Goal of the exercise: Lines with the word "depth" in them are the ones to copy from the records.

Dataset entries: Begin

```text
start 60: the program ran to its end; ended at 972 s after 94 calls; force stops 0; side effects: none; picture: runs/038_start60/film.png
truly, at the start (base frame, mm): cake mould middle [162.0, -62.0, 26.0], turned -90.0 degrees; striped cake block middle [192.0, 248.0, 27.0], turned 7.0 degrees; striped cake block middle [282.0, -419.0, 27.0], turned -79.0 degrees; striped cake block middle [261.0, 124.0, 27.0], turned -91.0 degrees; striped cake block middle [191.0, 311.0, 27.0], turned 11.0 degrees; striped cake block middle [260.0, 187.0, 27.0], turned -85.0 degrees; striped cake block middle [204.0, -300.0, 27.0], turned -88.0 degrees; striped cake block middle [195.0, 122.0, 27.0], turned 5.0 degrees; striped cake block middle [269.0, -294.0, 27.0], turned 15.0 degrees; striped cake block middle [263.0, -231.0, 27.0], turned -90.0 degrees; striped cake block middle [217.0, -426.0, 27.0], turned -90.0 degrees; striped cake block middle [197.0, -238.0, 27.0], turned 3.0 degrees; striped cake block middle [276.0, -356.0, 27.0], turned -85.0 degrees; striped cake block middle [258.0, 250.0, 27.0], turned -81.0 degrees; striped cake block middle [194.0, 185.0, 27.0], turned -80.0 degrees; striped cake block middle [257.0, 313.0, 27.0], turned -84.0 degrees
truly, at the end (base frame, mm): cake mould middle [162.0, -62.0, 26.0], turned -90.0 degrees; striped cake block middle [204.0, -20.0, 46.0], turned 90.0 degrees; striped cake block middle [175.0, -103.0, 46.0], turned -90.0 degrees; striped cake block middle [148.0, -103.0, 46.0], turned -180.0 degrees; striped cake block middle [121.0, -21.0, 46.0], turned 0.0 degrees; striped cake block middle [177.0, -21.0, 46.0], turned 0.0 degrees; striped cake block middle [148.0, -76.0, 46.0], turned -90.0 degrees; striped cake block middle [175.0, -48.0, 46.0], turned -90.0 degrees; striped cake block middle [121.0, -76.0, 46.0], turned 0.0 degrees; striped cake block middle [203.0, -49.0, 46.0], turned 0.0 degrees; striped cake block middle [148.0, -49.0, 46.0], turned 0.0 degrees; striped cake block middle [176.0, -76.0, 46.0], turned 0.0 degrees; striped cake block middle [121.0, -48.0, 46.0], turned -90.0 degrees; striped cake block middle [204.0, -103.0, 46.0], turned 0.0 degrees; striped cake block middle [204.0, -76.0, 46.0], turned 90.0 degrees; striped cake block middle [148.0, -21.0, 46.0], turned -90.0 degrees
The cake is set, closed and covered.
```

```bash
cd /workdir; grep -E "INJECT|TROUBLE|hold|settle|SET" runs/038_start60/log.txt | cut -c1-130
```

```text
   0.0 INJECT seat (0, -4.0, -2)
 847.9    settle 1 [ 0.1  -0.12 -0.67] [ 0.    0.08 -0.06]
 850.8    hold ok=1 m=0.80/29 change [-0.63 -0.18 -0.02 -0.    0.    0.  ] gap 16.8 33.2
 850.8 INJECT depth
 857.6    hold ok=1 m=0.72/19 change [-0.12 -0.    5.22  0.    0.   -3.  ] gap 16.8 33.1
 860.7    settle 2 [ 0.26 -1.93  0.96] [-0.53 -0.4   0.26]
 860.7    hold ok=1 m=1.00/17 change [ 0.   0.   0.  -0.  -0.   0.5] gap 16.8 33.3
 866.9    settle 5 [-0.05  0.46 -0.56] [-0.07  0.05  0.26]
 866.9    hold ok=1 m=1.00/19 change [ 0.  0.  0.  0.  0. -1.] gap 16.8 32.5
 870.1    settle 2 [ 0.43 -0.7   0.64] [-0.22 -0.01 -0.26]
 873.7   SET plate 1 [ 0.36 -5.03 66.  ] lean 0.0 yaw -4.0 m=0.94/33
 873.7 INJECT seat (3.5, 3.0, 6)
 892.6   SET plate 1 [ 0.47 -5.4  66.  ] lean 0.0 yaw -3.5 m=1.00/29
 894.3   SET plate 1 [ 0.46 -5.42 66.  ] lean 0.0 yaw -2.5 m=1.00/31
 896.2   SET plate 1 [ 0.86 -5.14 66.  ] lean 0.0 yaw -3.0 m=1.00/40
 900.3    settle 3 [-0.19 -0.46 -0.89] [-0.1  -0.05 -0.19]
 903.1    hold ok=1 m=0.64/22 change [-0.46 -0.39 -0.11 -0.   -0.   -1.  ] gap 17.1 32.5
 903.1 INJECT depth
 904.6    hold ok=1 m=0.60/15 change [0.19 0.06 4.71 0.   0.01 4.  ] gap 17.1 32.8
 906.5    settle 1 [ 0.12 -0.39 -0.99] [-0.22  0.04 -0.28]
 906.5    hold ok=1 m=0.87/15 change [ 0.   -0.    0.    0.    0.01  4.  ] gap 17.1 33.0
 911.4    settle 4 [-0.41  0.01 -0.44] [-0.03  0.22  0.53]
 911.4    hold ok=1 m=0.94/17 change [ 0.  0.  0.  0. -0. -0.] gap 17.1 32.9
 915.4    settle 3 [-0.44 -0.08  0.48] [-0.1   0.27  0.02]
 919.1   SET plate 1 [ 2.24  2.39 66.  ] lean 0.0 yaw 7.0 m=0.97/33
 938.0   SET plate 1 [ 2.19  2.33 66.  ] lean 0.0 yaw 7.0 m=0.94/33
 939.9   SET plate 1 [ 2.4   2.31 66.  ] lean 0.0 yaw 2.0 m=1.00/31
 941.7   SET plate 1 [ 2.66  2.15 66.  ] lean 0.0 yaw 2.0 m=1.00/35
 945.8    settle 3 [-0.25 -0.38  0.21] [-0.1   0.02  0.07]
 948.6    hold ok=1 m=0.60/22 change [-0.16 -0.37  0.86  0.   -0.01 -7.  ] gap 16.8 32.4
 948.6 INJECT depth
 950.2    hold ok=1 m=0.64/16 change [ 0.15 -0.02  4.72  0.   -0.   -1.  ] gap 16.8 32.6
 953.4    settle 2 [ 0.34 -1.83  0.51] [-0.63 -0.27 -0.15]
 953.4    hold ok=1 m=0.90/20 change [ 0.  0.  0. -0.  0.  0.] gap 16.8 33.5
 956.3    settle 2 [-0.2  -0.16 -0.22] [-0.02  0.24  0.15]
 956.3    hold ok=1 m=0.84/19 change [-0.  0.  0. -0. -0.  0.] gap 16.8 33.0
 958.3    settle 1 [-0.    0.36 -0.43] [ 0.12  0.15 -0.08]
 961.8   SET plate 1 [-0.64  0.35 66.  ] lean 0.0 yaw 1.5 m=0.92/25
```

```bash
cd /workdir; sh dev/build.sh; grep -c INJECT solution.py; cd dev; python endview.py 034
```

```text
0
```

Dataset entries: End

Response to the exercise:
 850.8 INJECT depth
 903.1 INJECT depth
 948.6 INJECT depth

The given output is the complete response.